In the HBO documentary, “The Jinx,” forensic document examiner John Paul Osborn said there were unique handwriting characteristics between the “cadaver” note and materials filmmakers gave him as examples of Durst’s writing. Osborn declined to talk to The Times, saying in an email that he is a potential witness and that a Los Angeles prosecutor assigned to the case had asked him not to speak to the media.

A trial could come down to “dueling experts” and how they view similarities and differences between the two sets of handwriting, said defense attorney and former federal prosecutor Adam Braun. Durst’s attorneys, he said, will probably look for a credible expert to say that “Beverley” is a fairly common misspelling and that the similar handwriting characteristics aren’t unique enough to prove the two notes are by the same person.

“It’s certainly a field that seems to be more art than science,” Braun said.

The scientific reliability of handwriting comparisons has been questioned over the years.
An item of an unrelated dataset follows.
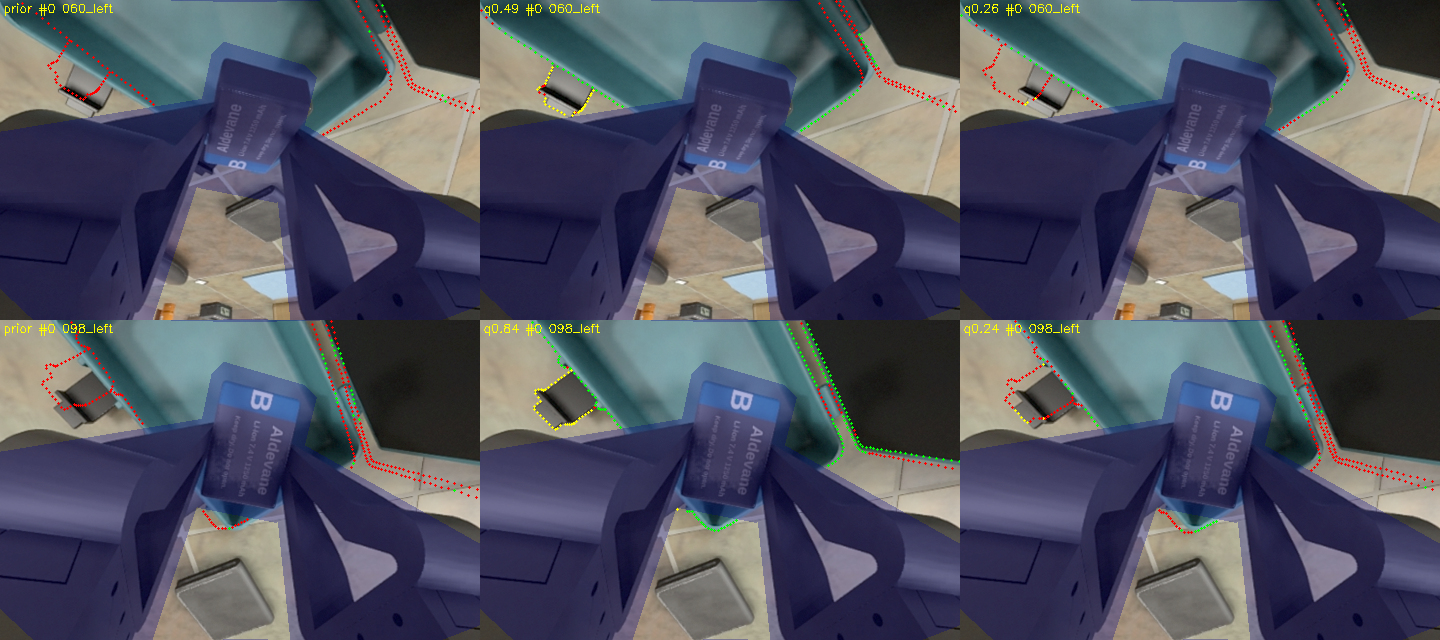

A 2009 report by the National Academy of Sciences said “there has been only limited research to quantify the reliability and replicability of the practices used by trained document examiners.”

“The scientific basis for handwriting comparisons needs to be strengthened,” the committee wrote.

At least one report suggests that hand-printed documents, such as the “cadaver” note in Berman’s killing, are even more difficult to compare. The 2003 study published in the Journal of Forensic Sciences concluded that document examiners were almost twice as likely to make errors when viewing hand-printed writing as they were when viewing other types of documents, such as those written in cursive.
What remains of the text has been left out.